Mark Dayton: Ultimately I'm not trying to pass the buck here but the reality is the Affordable Care Act is no longer affordable.
Sharyl Attkisson: At its core, it was supposed to provide affordable insurance for everybody who needed it.
Robert Laszewski: Yes. The Affordable Care Act was supposed to ensure that whether you were employed or unemployed or self-employed, you would have access to affordable health insurance. For someone who's not getting a subsidy, who's paying the full cost of insurance, it's, it's likely that they're now paying about double what they paid before under the old market, where only healthy people could get in.

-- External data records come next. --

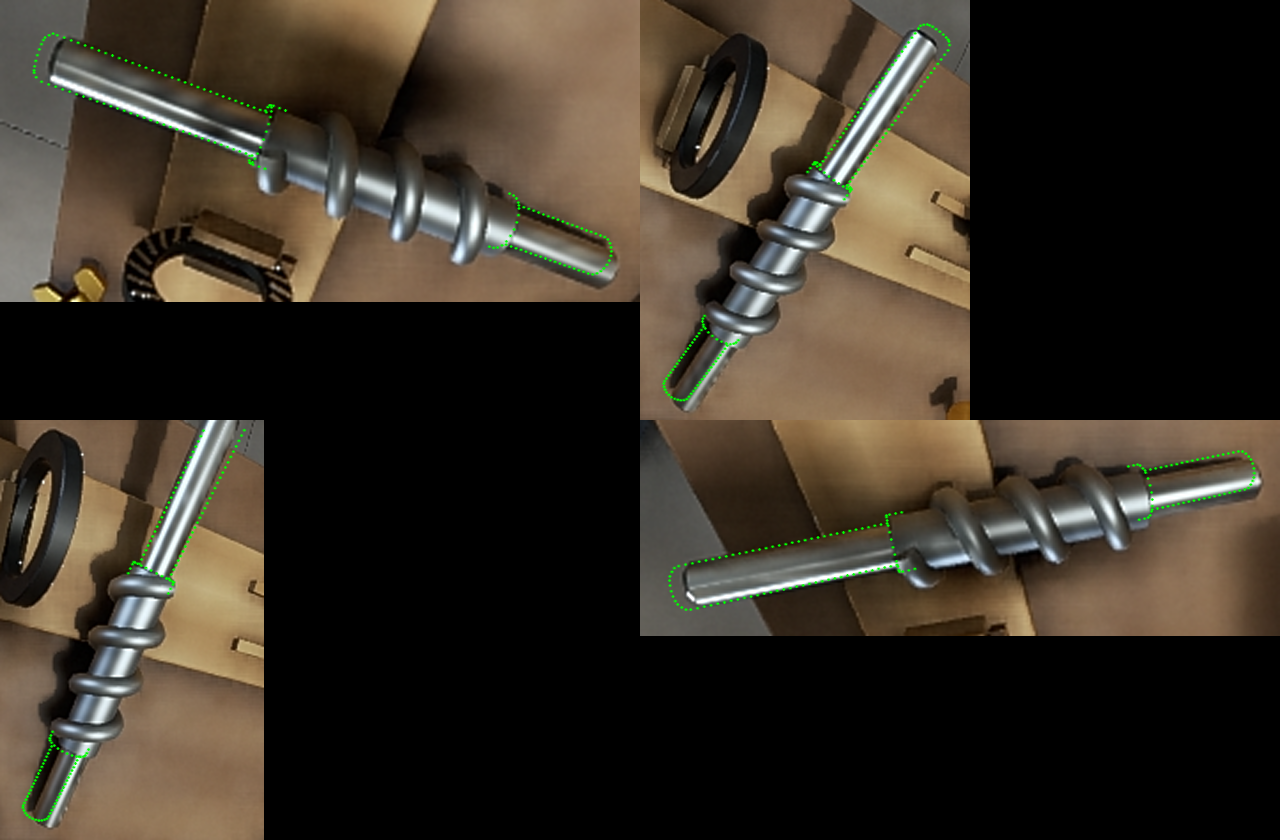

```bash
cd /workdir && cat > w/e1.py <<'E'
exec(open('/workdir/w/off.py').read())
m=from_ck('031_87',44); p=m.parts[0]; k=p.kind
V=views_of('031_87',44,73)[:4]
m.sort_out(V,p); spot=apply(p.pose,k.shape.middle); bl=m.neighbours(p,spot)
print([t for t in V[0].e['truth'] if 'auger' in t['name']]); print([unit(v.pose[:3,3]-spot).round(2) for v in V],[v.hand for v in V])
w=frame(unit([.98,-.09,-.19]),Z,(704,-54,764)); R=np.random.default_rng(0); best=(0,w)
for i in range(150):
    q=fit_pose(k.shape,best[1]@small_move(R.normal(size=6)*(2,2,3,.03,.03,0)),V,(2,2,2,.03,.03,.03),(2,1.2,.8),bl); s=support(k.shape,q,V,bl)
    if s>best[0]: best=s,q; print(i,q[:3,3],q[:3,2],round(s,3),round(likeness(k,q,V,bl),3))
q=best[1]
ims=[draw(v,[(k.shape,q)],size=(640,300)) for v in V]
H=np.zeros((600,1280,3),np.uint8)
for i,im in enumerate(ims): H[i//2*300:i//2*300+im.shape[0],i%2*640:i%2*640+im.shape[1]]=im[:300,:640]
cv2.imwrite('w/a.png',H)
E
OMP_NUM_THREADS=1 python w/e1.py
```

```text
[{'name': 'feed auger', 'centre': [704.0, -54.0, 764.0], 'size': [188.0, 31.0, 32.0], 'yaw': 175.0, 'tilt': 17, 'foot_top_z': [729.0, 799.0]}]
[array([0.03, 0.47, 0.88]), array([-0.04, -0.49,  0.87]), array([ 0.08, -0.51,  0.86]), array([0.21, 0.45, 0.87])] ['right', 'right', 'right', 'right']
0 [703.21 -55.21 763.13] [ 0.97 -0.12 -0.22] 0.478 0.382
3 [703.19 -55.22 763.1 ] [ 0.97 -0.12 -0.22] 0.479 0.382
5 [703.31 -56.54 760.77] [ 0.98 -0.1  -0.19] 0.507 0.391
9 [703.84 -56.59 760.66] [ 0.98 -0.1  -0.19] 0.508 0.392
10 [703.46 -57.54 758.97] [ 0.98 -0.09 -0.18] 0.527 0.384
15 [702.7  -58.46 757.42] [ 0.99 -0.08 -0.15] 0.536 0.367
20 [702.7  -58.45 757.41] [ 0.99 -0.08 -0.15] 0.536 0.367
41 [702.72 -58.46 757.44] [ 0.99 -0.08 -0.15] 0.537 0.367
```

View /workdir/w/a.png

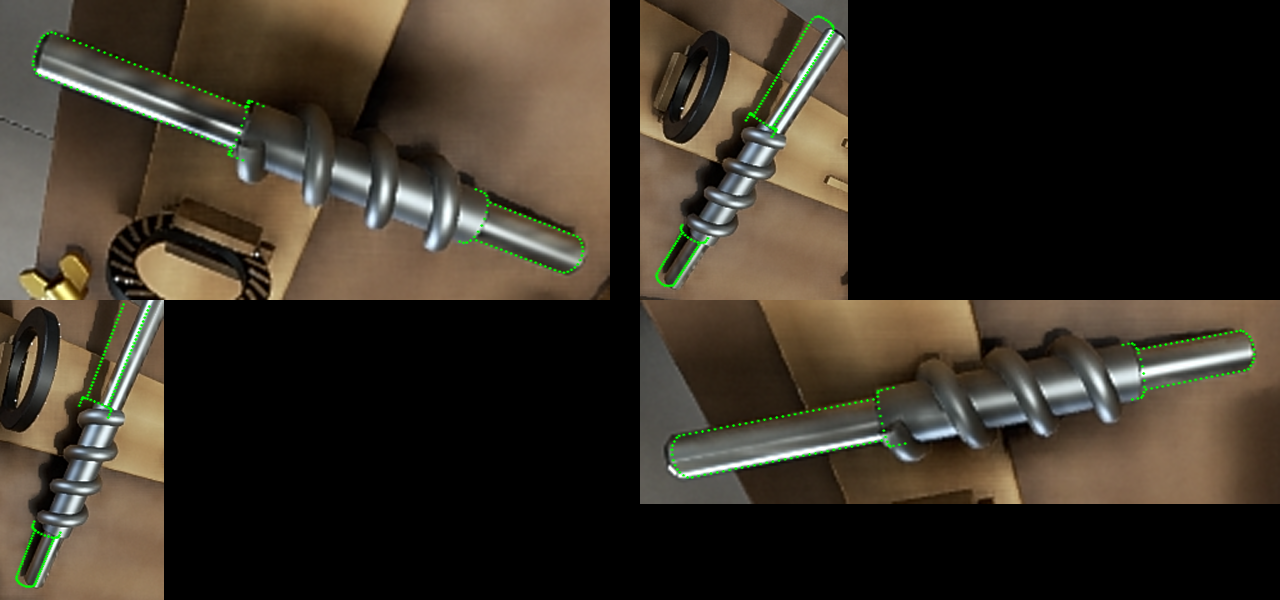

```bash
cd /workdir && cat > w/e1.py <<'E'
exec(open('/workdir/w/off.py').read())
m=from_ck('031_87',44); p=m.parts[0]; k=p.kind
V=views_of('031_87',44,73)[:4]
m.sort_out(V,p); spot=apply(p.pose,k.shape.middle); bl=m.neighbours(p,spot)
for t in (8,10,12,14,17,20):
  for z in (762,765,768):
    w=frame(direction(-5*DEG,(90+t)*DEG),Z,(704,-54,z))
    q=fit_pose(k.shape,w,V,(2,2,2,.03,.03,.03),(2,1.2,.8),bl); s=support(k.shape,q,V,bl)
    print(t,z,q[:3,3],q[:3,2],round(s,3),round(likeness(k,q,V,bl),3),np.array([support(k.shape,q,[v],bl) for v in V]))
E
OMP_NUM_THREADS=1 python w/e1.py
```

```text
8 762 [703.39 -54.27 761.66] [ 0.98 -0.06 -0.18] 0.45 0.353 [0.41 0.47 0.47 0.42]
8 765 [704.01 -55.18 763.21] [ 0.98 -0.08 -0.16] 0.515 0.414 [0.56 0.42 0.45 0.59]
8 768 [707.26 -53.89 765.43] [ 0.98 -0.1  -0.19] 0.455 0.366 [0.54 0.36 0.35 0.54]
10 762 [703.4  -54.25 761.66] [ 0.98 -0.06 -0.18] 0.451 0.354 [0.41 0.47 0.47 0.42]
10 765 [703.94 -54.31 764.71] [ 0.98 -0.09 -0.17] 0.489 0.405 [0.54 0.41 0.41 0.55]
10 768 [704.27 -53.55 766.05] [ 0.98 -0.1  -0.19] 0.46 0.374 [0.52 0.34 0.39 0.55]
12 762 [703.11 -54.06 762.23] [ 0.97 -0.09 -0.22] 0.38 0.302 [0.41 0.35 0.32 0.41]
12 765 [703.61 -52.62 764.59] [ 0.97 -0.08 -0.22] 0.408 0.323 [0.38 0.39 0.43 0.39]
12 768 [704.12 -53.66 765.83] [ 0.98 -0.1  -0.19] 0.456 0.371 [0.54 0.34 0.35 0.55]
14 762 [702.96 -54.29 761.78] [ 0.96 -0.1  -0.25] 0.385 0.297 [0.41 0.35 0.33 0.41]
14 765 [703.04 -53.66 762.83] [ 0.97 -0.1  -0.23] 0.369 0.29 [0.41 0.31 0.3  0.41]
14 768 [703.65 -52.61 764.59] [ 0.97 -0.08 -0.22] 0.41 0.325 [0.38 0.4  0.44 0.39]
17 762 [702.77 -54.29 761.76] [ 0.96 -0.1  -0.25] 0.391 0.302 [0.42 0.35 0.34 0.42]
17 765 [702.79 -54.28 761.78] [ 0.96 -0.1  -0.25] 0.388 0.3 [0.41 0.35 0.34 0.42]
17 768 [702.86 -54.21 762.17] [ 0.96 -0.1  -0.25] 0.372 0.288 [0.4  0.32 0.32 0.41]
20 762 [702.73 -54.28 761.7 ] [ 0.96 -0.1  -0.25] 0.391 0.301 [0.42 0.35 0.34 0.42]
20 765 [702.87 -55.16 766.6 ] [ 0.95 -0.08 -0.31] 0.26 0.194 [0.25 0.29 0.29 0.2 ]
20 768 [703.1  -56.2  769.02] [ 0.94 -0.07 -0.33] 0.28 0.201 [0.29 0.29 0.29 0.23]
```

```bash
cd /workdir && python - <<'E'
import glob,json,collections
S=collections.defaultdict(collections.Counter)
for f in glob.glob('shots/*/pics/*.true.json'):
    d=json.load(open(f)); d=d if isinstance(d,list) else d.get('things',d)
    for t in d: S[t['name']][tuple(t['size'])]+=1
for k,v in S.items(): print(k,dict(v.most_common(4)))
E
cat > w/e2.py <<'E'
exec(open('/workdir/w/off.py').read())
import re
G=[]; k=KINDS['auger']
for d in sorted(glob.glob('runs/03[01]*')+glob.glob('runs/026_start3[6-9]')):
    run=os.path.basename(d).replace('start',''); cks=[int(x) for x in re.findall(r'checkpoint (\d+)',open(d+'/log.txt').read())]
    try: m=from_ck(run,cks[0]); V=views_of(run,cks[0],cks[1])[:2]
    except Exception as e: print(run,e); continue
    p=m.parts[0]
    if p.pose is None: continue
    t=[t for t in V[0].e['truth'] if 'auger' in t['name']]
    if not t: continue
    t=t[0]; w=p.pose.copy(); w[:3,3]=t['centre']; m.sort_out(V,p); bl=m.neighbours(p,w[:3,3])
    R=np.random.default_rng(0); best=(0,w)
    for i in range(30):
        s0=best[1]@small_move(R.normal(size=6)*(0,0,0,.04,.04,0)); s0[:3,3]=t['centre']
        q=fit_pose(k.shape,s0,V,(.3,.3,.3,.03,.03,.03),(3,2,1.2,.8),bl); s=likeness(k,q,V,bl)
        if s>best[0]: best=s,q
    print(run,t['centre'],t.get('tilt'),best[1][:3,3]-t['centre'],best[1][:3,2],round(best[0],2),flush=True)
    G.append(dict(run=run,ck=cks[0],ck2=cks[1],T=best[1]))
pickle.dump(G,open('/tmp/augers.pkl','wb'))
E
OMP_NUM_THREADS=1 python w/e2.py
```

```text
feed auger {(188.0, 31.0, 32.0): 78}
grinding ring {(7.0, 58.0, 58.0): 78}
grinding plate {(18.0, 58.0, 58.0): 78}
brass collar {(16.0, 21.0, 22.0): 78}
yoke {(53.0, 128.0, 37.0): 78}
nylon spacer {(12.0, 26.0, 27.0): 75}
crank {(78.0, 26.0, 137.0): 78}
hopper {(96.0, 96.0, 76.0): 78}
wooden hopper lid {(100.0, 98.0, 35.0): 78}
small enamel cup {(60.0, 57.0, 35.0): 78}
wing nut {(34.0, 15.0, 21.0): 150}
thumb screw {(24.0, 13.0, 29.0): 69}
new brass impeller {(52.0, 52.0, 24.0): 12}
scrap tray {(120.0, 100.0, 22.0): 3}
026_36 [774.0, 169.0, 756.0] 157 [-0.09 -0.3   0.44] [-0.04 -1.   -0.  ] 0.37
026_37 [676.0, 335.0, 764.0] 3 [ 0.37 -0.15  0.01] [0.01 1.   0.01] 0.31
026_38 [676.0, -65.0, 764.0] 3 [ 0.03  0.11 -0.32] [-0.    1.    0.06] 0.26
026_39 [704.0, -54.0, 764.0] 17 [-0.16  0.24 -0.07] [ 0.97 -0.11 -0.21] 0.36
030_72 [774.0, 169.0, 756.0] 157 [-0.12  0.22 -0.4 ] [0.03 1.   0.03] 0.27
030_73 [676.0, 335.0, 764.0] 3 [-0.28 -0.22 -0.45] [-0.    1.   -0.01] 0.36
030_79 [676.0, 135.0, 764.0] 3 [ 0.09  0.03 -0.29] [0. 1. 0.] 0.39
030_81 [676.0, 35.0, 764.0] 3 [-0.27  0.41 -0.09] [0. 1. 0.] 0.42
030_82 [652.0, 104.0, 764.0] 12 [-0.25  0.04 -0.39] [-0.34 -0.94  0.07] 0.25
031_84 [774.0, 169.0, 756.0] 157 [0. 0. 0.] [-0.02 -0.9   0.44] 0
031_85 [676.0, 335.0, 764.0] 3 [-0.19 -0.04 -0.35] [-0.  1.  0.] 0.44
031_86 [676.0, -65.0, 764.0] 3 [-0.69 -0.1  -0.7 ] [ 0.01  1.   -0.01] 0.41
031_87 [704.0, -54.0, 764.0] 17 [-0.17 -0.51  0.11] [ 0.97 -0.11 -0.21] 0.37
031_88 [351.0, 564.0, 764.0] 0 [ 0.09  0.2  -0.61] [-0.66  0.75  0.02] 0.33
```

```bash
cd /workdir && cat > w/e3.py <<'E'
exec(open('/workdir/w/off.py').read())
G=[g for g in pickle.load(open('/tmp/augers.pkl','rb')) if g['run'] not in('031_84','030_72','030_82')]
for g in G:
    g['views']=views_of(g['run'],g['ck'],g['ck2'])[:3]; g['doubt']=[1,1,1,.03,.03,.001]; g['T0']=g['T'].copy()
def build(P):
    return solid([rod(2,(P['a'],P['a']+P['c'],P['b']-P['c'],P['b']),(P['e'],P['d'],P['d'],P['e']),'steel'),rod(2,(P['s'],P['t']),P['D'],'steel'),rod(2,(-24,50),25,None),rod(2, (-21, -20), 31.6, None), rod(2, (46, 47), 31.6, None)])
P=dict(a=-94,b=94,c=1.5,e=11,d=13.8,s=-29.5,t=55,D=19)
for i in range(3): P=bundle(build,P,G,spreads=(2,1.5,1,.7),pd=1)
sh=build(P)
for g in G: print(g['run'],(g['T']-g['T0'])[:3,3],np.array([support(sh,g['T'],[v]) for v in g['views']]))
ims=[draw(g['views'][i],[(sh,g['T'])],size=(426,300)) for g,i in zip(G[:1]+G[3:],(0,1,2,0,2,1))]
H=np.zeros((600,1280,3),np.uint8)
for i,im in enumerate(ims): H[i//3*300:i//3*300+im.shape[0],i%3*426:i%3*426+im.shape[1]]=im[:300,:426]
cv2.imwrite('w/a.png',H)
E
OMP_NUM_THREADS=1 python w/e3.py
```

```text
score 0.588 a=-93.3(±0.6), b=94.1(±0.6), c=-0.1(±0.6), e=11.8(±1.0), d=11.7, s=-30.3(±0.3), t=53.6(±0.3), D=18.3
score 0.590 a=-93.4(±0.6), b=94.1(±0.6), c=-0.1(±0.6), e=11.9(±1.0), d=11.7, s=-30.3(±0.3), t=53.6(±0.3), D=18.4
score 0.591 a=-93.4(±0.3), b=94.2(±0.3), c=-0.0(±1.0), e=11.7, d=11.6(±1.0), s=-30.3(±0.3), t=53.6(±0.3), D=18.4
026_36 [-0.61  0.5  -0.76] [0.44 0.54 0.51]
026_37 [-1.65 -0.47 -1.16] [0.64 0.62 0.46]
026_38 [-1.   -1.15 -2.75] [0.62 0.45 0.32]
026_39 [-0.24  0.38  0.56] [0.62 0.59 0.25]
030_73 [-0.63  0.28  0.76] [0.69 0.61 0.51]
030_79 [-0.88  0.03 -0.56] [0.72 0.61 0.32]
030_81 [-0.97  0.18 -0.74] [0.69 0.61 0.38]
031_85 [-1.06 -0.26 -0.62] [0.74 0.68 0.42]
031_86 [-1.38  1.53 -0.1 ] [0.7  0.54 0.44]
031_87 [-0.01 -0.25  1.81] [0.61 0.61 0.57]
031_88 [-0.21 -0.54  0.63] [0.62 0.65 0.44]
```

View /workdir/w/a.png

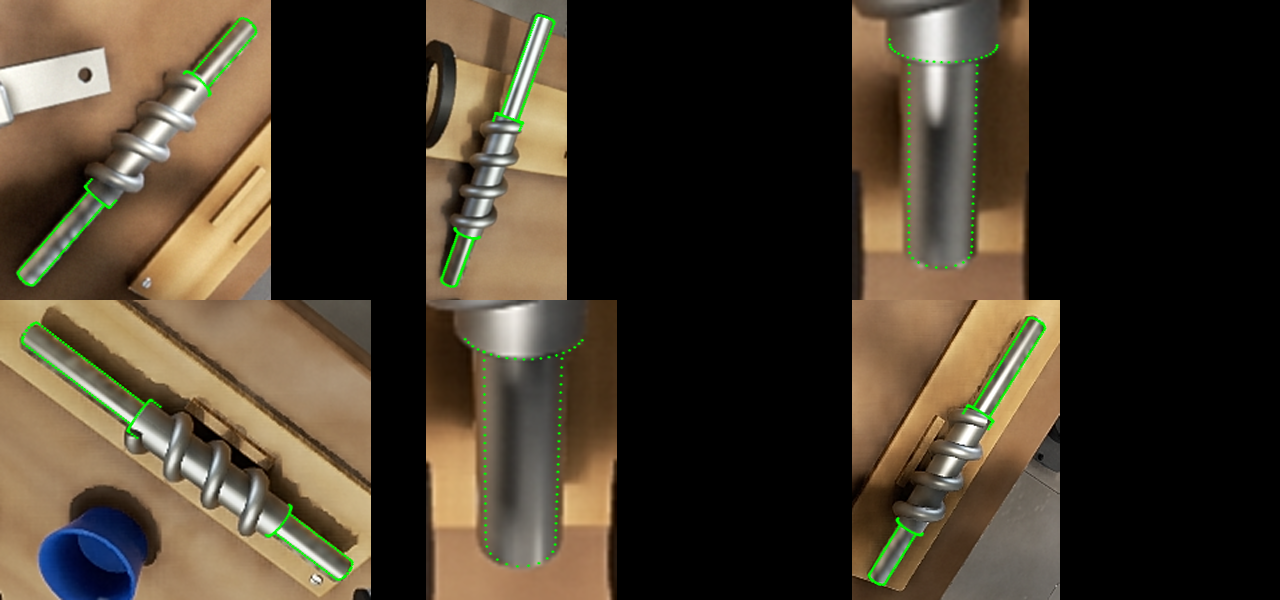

Cara Acker: Anytime you make a law that forces someone to spend their hard earned money on something it gets pretty tough. We're just not in a, I think as a whole as a country, we're just not in a place where we can be told we have to spend that many hundreds and hundreds of dollars each month, especially if you have multiple people in your family. It's a huge sacrifice.
Laszewski and other experts say Obamacare is already a failed experiment and predict that, without a major fix, it will "implode" by the end of next year.